Enhancement of the thermostability of Streptomyces kathirae SC-1 tyrosinase by rational design and empirical mutation.

This study aimed to improve the thermostability of a newly cloned tyrosinase from Streptomyces kathirae SC-1. The POPMuSiC algorithm was applied to predict the folding free energy change (ΔDG) of amino acid substitution. Site-directed mutagenesis was used to construct mutants (Q7K, G234P, and Q7K/G234P), and the mutant, and wild-type enzymes were expressed in Escherichia coli (DE3). Compared to the wild-type tyrosinase, all three mutant enzymes showed improved thermal properties. The mutant with combined substitution (Q7K/G234P) showed the most pronounced shifts in temperature optima, about 10 °C upward, and the half-life for thermal inactivation at 60 °C, and melting temperatures were increased by 3 times and approximately 10 °C, respectively. Finally, the mechanisms responsible for the increased thermostability were analyzed through comparative analysis of structure models. The structure-based rational design strategies in this study may also provide further insight into the thermostability of other industrial enzymes and suggest further potential industrial applications.

Cloning and identification of a novel tyrosinase and its overexpression in Streptomyces kathirae SC-1 for enhancing melanin production.

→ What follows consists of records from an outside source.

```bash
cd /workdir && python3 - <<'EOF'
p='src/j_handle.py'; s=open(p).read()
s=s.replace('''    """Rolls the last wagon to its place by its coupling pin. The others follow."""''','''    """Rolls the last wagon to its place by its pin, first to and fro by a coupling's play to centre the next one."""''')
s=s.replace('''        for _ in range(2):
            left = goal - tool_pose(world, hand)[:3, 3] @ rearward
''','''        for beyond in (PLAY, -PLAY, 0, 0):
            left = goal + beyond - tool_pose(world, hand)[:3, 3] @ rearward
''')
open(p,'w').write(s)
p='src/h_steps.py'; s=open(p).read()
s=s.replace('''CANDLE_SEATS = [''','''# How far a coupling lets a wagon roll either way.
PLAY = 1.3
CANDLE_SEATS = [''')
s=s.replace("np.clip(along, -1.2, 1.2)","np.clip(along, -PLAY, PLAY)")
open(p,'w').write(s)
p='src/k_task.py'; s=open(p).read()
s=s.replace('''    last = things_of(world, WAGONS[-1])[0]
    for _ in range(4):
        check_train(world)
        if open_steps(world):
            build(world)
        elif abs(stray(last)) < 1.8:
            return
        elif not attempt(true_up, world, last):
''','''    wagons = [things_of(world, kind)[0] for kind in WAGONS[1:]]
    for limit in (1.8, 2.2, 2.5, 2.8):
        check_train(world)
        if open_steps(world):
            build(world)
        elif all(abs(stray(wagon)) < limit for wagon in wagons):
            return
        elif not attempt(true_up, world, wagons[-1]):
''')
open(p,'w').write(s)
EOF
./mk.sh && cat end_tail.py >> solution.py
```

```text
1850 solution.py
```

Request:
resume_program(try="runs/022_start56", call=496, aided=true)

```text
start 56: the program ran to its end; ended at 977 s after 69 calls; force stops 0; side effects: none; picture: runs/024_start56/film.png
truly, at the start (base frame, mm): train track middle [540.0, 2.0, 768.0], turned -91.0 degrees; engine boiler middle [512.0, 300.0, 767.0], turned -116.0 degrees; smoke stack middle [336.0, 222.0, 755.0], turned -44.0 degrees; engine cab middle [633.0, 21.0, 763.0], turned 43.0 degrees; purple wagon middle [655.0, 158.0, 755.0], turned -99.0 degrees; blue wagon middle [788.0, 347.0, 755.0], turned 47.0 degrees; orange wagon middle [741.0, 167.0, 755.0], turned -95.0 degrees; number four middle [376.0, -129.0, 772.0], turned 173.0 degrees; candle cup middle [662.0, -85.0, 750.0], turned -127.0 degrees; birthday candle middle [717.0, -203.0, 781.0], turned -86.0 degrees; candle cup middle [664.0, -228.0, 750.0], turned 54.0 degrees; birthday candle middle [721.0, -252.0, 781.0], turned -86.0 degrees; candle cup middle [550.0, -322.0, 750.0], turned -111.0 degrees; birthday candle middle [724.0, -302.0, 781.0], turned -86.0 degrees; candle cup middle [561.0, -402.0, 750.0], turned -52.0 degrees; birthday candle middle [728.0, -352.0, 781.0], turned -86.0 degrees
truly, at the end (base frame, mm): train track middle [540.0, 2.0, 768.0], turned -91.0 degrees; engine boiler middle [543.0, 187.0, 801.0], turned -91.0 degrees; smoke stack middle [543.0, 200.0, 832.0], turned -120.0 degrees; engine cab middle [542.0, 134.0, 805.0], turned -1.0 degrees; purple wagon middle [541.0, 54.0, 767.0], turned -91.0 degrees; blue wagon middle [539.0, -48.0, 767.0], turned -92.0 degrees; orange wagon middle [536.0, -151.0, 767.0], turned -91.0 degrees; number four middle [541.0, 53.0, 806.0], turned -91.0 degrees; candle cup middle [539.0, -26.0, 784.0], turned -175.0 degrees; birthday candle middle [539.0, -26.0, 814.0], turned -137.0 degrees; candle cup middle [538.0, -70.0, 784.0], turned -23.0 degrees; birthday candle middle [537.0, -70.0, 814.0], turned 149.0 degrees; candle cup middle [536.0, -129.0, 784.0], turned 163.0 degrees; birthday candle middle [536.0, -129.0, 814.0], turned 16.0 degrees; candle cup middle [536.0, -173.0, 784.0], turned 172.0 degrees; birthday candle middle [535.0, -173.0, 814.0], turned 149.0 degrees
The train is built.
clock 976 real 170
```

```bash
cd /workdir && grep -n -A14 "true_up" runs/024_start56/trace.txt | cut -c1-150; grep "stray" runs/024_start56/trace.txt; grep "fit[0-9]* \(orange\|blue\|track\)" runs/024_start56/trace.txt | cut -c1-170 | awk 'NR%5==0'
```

A 30-kDa novel tyrosinase was purified to homogeneity. The Km for L-Dopa and L-tyrosine were determined as 0.42 and 0.25 mM. The 1231 bp (base pair) melC gene and its 167 bp promoter Pskmel were obtained by thermal asymmetric interlaced polymerase chain reaction based on the amino acids fragment obtained from MS results of the purified enzyme. The protein sequence of tyrosinase shows maximum identity (84%) to tyrosinase from Streptomyces galbus. The melC was introduced into S. kathirae. The melanin production and the transcriptional level of melC in recombinant S. kathirae [pIJPskmelmelC] were about 2.1-fold and 2-fold higher than the wild-type strain, respectively. The melanin concentration was maximized at 28.8 g L(-1).

High-level production of melanin by a novel isolate of Streptomyces kathirae.

Forty-five bacterial strains that produced diffusive pigments were isolated from 40 soil samples. Maximum pigment production was from a Streptomyces kathirae strain designated SC-1. The diffused pigment was characterized by UV-visual and infrared spectroscopy, MS and (1) H nuclear magnetic resonance imaging, and was confirmed as melanin. This may be the first report of melanin production by S. kathirae. To enhance melanin production, the culture medium was optimized by conducting a series of batch fermentations in a defined medium, and the results were analysed statistically using a response surface method. The optimal culture medium comprised 3.3 g L(-1) amylodextrine, 37 g L(-1) yeast extract, 5 g L(-1) NaCl, 0.1 g L(-1) CaCl2 and 54.4 µM CuSO4 . The pH of this medium was 6.0. Under optimal conditions, the melanin concentration was maximized at 13.7 g L(-1) , c. 8.6-fold higher than obtained in suboptimal medium. To our knowledge, the results provide novel data on melanin fermentation, and identify an excellent candidate for industrial-scale microbial fermentation of melanin.